A Visit from Dr. Wallerstein
Evaluation Lab News
Posted: Sep 02, 2016 - 02:00pm
On Tuesday, August 30th Dr. Nina Wallerstein appeared as a guest lecturer for the UNM Evaluation Lab. Dr. Wallerstein, Director of the Center for Participatory Research at UNM, has worked to develop the field of Community Based Participatory Research (CBPR) for over thirty years.
During her talk, Dr. Wallerstein detailed the importance of debunking the "community beliefs" versus "scientific evidence" paradigm that devalues indigenous, community knowledge and evidence in favor of government funded, outside perspectives on said communities. Rather than operating within colonial power structures, Dr. Wallerstein emphasizes that CBPR must be a joint effort between the researcher and the group whom she is researching based on the desires and needs of the community, rather than the researcher's agenda.
In CBPR, Dr. Wallerstein asserts, the researcher must remember that he or she will not be a permanent part of the community, and thus the legacy of the research and work produced in the course of CBPR must be internally sustainable for future generations within the partner community. This means, amongst other things, that any data gathered belongs to the partner community or organization. Unlike in typical academia, CBPR defers to the partner organization's decisions on what should be done with the results of research.

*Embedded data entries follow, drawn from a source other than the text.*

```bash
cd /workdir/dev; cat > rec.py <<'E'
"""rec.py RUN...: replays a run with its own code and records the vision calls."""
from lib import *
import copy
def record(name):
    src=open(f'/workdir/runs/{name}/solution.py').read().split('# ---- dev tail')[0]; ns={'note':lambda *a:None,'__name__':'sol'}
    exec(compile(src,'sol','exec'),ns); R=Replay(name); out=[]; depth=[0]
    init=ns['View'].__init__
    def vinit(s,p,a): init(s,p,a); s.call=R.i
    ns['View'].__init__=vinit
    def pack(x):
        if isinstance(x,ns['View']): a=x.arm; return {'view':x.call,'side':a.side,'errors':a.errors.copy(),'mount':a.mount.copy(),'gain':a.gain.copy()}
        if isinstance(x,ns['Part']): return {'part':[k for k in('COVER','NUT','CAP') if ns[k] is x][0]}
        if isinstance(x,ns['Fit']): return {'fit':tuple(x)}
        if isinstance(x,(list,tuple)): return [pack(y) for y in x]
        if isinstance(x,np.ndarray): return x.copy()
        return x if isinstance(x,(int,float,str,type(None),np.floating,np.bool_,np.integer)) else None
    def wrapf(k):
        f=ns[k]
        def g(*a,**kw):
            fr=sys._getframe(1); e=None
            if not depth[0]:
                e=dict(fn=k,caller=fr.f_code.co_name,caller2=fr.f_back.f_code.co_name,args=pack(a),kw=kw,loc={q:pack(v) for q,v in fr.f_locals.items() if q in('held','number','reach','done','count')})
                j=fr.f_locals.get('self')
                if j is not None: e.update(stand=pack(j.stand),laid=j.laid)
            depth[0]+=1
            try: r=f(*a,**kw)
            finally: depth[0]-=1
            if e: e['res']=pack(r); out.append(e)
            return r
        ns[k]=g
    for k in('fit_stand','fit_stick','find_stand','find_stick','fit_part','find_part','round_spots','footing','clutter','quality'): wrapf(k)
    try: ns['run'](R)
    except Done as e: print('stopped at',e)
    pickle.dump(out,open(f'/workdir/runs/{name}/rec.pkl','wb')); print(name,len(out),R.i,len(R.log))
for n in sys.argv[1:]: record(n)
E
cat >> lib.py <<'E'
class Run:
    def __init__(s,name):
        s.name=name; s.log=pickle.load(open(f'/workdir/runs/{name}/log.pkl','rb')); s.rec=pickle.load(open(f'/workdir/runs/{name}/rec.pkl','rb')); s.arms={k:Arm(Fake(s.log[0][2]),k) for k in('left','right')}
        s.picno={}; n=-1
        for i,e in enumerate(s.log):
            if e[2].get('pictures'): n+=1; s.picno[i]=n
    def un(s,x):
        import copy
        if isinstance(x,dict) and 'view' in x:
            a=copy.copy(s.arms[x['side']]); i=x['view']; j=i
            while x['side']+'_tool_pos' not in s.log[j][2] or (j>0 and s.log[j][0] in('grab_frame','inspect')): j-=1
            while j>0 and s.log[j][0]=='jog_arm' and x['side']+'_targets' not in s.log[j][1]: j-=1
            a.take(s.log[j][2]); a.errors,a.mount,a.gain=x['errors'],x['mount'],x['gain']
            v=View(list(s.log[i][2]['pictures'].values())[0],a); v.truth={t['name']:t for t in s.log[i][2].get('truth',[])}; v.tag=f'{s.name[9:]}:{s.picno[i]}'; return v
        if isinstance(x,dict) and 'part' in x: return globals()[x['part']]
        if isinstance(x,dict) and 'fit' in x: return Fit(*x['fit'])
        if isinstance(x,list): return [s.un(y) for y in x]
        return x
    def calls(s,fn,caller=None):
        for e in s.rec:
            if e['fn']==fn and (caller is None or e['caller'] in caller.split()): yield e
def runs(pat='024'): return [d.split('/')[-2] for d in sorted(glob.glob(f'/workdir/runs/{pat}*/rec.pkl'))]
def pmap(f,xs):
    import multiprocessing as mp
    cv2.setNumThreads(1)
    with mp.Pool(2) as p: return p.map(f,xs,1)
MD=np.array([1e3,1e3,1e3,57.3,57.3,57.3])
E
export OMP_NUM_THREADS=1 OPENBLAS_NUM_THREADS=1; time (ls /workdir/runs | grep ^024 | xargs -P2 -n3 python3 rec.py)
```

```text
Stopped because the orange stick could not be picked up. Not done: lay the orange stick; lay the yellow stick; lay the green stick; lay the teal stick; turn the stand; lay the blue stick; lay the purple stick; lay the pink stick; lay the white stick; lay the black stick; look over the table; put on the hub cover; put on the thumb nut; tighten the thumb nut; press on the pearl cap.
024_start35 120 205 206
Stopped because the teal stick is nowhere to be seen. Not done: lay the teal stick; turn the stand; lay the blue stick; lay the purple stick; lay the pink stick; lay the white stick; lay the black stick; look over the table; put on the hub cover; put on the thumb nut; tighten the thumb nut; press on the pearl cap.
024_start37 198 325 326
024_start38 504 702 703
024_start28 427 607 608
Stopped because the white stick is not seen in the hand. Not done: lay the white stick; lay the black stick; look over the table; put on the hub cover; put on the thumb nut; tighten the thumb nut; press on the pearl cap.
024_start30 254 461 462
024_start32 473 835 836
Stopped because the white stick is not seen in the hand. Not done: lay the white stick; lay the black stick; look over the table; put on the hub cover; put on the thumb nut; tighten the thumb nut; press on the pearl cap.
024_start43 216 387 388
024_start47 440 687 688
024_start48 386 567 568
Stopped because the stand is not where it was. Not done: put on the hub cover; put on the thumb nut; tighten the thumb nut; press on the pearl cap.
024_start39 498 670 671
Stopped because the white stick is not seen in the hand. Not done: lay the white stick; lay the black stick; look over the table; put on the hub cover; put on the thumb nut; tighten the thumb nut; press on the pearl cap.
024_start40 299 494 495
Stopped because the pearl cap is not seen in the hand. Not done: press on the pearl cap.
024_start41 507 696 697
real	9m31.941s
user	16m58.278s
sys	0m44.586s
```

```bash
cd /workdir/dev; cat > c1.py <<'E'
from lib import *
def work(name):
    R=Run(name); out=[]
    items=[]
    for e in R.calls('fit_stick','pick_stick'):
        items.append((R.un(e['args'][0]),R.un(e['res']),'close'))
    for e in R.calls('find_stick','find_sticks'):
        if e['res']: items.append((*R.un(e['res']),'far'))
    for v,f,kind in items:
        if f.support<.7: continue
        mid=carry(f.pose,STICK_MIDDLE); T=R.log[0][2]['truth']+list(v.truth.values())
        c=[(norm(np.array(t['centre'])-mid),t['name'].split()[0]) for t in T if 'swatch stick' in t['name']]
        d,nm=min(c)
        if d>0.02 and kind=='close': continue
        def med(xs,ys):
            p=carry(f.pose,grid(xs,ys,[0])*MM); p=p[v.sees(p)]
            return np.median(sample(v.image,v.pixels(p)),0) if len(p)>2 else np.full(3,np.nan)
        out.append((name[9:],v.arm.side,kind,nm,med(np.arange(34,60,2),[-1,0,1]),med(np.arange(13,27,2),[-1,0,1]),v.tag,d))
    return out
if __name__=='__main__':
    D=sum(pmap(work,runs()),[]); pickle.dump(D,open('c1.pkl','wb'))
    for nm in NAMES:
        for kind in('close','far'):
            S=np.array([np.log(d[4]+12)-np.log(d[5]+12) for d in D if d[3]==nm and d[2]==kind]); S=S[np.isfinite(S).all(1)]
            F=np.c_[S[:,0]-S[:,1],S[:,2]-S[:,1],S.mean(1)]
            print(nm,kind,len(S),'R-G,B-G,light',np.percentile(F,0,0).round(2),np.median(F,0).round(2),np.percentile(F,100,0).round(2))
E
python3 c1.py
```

During the question and answer section of Dr. Wallerstein's presentation a student noted that CBPR seems to require a serious personal commitment to the community one collaborates with and to building ties of trust between the researcher and the community and wondered if Dr. Wallerstein could expand on the navigation of the relationship between researcher's engagement in the academy and their personal commitment of time and energy to the collaborating community. Dr. Wallerstein's frank reply illustrated not only something of her character, but also of the nature of the students who involve themselves in the Evaluation Lab:
You have to take time out of your personal life and show up within the community in CBPR. There are a lot of smaller grants available to help support the researcher's visits to the community but not everyone has the time to commit to that. Not everyone should leave the doors of the Academy; it takes a specific type of commitment on the part of the researcher.